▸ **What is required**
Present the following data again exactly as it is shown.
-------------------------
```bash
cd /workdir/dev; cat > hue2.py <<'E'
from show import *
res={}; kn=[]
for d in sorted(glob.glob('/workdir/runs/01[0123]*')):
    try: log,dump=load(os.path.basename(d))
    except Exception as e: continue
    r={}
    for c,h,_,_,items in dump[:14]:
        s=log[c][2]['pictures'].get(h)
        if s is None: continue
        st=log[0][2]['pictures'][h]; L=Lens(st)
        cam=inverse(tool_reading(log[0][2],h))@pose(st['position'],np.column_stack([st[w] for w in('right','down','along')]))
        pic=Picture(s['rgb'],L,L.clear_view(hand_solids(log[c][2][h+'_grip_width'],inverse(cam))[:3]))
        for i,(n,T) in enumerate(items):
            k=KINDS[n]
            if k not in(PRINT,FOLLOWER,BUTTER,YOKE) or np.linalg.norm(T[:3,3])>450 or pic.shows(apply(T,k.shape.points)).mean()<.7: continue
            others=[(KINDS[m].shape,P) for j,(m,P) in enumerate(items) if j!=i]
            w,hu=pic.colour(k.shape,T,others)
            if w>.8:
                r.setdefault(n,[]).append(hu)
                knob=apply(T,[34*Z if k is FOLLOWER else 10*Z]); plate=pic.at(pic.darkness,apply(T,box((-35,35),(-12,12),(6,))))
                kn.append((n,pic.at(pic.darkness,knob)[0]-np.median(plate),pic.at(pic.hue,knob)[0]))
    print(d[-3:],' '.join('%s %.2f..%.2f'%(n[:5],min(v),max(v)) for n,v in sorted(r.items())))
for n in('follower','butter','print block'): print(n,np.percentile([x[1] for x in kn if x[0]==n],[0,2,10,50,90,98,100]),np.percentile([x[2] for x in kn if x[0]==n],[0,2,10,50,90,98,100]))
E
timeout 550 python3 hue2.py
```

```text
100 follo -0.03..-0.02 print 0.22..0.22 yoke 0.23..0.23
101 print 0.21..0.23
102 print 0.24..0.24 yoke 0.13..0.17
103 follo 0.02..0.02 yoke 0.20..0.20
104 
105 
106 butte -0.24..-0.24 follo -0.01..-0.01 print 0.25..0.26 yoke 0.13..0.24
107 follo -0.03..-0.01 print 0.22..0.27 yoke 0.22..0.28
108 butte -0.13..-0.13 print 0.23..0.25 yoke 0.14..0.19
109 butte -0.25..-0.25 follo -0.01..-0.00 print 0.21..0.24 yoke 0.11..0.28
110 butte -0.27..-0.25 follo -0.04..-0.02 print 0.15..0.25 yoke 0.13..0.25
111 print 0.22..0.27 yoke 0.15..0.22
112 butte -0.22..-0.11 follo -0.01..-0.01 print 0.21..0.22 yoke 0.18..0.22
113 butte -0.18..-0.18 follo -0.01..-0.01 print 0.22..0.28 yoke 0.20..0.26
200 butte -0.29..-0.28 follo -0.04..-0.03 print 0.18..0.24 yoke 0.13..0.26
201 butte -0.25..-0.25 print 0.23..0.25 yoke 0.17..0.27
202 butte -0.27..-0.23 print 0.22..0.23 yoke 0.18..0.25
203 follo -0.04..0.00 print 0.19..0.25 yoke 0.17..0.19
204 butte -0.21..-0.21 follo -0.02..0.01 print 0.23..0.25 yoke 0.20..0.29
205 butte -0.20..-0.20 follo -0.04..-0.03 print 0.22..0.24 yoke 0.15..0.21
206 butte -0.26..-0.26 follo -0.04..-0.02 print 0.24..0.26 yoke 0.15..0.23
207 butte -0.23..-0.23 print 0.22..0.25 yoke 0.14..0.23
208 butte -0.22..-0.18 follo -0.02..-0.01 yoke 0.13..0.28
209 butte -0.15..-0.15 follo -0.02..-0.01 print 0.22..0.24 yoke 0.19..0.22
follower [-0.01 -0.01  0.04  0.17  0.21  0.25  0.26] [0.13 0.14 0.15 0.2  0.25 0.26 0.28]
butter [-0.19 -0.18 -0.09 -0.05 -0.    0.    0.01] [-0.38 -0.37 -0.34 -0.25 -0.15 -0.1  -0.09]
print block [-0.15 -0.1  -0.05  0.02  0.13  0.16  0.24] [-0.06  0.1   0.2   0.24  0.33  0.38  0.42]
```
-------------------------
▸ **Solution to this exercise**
```bash
cd /workdir/dev; cat > hue2.py <<'E'
from show import *
res={}; kn=[]
for d in sorted(glob.glob('/workdir/runs/01[0123]*')):
    try: log,dump=load(os.path.basename(d))
    except Exception as e: continue
    r={}
    for c,h,_,_,items in dump[:14]:
        s=log[c][2]['pictures'].get(h)
        if s is None: continue
        st=log[0][2]['pictures'][h]; L=Lens(st)
        cam=inverse(tool_reading(log[0][2],h))@pose(st['position'],np.column_stack([st[w] for w in('right','down','along')]))
        pic=Picture(s['rgb'],L,L.clear_view(hand_solids(log[c][2][h+'_grip_width'],inverse(cam))[:3]))
        for i,(n,T) in enumerate(items):
            k=KINDS[n]
            if k not in(PRINT,FOLLOWER,BUTTER,YOKE) or np.linalg.norm(T[:3,3])>450 or pic.shows(apply(T,k.shape.points)).mean()<.7: continue
            others=[(KINDS[m].shape,P) for j,(m,P) in enumerate(items) if j!=i]
            w,hu=pic.colour(k.shape,T,others)
            if w>.8:
                r.setdefault(n,[]).append(hu)
                knob=apply(T,[34*Z if k is FOLLOWER else 10*Z]); plate=pic.at(pic.darkness,apply(T,box((-35,35),(-12,12),(6,))))
                kn.append((n,pic.at(pic.darkness,knob)[0]-np.median(plate),pic.at(pic.hue,knob)[0]))
    print(d[-3:],' '.join('%s %.2f..%.2f'%(n[:5],min(v),max(v)) for n,v in sorted(r.items())))
for n in('follower','butter','print block'): print(n,np.percentile([x[1] for x in kn if x[0]==n],[0,2,10,50,90,98,100]),np.percentile([x[2] for x in kn if x[0]==n],[0,2,10,50,90,98,100]))
E
timeout 550 python3 hue2.py
```

```text
100 follo -0.03..-0.02 print 0.22..0.22 yoke 0.23..0.23
101 print 0.21..0.23
102 print 0.24..0.24 yoke 0.13..0.17
103 follo 0.02..0.02 yoke 0.20..0.20
104 
105 
106 butte -0.24..-0.24 follo -0.01..-0.01 print 0.25..0.26 yoke 0.13..0.24
107 follo -0.03..-0.01 print 0.22..0.27 yoke 0.22..0.28
108 butte -0.13..-0.13 print 0.23..0.25 yoke 0.14..0.19
109 butte -0.25..-0.25 follo -0.01..-0.00 print 0.21..0.24 yoke 0.11..0.28
110 butte -0.27..-0.25 follo -0.04..-0.02 print 0.15..0.25 yoke 0.13..0.25
111 print 0.22..0.27 yoke 0.15..0.22
112 butte -0.22..-0.11 follo -0.01..-0.01 print 0.21..0.22 yoke 0.18..0.22
113 butte -0.18..-0.18 follo -0.01..-0.01 print 0.22..0.28 yoke 0.20..0.26
200 butte -0.29..-0.28 follo -0.04..-0.03 print 0.18..0.24 yoke 0.13..0.26
201 butte -0.25..-0.25 print 0.23..0.25 yoke 0.17..0.27
202 butte -0.27..-0.23 print 0.22..0.23 yoke 0.18..0.25
203 follo -0.04..0.00 print 0.19..0.25 yoke 0.17..0.19
204 butte -0.21..-0.21 follo -0.02..0.01 print 0.23..0.25 yoke 0.20..0.29
205 butte -0.20..-0.20 follo -0.04..-0.03 print 0.22..0.24 yoke 0.15..0.21
206 butte -0.26..-0.26 follo -0.04..-0.02 print 0.24..0.26 yoke 0.15..0.23
207 butte -0.23..-0.23 print 0.22..0.25 yoke 0.14..0.23
208 butte -0.22..-0.18 follo -0.02..-0.01 yoke 0.13..0.28
209 butte -0.15..-0.15 follo -0.02..-0.01 print 0.22..0.24 yoke 0.19..0.22
follower [-0.01 -0.01  0.04  0.17  0.21  0.25  0.26] [0.13 0.14 0.15 0.2  0.25 0.26 0.28]
butter [-0.19 -0.18 -0.09 -0.05 -0.    0.    0.01] [-0.38 -0.37 -0.34 -0.25 -0.15 -0.1  -0.09]
print block [-0.15 -0.1  -0.05  0.02  0.13  0.16  0.24] [-0.06  0.1   0.2   0.24  0.33  0.38  0.42]
```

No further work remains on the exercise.